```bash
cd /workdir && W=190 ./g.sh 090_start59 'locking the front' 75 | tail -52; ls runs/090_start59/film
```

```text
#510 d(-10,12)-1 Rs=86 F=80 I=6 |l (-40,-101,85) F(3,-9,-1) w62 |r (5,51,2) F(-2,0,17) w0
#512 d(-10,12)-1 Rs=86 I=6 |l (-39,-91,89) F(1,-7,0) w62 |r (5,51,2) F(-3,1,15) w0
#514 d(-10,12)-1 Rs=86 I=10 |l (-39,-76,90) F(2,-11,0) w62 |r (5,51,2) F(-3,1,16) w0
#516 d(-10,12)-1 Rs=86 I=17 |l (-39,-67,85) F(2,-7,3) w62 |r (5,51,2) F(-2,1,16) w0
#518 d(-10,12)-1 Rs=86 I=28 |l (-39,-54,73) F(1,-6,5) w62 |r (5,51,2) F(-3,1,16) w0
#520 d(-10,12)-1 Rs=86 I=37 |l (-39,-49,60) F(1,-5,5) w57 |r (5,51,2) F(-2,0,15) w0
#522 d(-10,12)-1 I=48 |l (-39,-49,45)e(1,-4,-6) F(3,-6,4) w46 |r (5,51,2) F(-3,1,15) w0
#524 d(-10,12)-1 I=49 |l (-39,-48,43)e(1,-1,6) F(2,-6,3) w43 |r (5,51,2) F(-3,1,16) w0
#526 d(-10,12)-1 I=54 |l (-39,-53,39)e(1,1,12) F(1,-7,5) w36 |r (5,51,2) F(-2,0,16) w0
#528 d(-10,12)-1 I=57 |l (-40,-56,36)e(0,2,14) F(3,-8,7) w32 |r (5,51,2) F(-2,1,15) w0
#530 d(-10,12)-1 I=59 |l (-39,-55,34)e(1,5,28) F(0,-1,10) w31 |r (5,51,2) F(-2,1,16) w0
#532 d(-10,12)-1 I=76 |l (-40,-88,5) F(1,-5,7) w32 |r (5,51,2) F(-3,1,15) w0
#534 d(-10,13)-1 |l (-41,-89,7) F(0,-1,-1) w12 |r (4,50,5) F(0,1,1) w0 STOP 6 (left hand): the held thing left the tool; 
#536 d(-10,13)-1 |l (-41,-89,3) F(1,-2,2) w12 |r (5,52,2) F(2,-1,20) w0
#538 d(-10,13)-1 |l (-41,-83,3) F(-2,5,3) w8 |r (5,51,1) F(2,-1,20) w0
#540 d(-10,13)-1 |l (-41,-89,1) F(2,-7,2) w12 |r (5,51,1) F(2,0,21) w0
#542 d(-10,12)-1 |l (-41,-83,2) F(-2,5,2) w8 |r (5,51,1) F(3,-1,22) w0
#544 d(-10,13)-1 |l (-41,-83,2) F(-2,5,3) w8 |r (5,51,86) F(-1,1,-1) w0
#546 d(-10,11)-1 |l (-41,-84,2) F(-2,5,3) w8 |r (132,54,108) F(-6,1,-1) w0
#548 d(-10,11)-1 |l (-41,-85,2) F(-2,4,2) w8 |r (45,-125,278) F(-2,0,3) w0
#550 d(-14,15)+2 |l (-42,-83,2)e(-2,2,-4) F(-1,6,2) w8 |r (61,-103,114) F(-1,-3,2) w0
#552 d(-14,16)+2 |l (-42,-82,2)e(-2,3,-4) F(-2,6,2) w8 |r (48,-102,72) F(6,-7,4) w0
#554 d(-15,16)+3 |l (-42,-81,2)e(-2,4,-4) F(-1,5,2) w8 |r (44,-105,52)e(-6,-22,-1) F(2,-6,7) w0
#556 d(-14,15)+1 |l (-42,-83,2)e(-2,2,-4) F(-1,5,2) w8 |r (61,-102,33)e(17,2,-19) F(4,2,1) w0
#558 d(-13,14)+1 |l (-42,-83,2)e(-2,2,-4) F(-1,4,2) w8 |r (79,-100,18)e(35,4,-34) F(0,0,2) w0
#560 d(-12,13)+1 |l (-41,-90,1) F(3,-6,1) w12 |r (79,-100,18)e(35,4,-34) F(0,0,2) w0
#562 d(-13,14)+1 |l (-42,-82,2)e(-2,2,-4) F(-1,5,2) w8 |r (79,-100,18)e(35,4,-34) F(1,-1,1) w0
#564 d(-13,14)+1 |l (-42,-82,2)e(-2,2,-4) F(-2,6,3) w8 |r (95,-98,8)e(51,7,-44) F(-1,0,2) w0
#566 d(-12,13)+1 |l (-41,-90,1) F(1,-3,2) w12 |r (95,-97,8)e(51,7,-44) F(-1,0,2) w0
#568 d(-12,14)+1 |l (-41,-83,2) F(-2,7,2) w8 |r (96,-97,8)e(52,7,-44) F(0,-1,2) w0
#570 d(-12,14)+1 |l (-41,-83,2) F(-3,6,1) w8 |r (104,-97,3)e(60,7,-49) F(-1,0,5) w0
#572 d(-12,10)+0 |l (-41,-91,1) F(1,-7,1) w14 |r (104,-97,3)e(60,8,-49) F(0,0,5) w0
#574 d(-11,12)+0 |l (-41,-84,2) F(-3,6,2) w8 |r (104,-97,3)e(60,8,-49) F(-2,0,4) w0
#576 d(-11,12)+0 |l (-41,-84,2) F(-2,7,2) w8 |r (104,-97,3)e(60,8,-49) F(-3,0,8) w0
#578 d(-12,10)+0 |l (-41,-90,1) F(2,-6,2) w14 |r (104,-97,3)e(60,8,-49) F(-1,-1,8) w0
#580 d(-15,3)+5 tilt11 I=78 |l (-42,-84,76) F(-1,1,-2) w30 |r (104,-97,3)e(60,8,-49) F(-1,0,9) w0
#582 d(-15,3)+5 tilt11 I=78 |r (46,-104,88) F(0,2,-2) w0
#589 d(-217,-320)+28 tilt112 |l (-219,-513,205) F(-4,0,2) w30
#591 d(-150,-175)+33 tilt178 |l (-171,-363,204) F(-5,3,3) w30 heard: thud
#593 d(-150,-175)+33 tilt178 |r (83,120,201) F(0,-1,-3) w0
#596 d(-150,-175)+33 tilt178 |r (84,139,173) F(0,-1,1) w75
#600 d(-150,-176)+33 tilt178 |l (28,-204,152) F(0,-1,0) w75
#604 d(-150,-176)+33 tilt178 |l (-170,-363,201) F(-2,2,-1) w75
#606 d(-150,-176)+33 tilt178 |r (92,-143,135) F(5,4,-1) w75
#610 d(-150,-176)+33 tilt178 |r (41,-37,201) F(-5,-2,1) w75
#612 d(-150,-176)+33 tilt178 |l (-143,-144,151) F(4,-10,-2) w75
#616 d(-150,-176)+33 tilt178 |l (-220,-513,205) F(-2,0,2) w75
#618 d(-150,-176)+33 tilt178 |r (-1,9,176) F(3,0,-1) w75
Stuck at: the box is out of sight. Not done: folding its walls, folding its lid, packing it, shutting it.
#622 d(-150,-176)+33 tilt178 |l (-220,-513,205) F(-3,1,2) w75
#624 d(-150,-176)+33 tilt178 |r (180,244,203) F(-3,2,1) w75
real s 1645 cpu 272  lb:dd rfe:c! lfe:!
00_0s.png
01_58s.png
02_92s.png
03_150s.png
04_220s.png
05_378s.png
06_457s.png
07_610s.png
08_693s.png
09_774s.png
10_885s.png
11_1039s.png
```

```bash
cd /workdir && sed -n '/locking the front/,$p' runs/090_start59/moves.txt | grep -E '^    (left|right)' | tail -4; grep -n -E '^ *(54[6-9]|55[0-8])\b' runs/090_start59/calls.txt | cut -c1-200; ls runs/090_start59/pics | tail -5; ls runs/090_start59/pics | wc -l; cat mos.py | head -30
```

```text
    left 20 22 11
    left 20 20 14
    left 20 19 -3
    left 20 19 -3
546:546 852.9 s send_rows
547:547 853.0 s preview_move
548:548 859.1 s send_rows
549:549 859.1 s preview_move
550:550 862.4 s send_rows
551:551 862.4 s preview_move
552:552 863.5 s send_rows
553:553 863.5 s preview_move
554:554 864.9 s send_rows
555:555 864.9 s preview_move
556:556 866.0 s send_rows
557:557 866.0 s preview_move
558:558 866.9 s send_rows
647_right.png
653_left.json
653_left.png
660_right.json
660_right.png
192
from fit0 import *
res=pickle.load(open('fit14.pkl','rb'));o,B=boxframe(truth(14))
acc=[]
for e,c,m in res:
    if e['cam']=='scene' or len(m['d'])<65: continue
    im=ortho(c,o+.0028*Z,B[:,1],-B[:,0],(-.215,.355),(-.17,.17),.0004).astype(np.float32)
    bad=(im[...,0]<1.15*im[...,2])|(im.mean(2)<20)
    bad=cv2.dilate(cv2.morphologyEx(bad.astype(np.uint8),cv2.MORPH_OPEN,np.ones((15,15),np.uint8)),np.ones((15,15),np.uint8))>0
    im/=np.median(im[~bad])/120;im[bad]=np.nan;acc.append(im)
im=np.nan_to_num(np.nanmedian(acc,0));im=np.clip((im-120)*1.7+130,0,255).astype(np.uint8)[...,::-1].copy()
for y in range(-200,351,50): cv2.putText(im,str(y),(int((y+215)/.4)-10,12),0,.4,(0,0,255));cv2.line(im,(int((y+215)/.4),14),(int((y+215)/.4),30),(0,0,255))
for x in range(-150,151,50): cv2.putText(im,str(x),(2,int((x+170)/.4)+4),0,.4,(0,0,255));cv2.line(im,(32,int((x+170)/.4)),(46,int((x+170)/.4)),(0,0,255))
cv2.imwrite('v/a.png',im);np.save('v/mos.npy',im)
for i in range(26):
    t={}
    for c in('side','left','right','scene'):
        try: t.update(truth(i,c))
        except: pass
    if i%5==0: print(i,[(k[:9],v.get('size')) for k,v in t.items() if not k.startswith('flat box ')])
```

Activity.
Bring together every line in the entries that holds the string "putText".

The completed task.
for y in range(-200,351,50): cv2.putText(im,str(y),(int((y+215)/.4)-10,12),0,.4,(0,0,255));cv2.line(im,(int((y+215)/.4),14),(int((y+215)/.4),30),(0,0,255))
for x in range(-150,151,50): cv2.putText(im,str(x),(2,int((x+170)/.4)+4),0,.4,(0,0,255));cv2.line(im,(32,int((x+170)/.4)),(46,int((x+170)/.4)),(0,0,255))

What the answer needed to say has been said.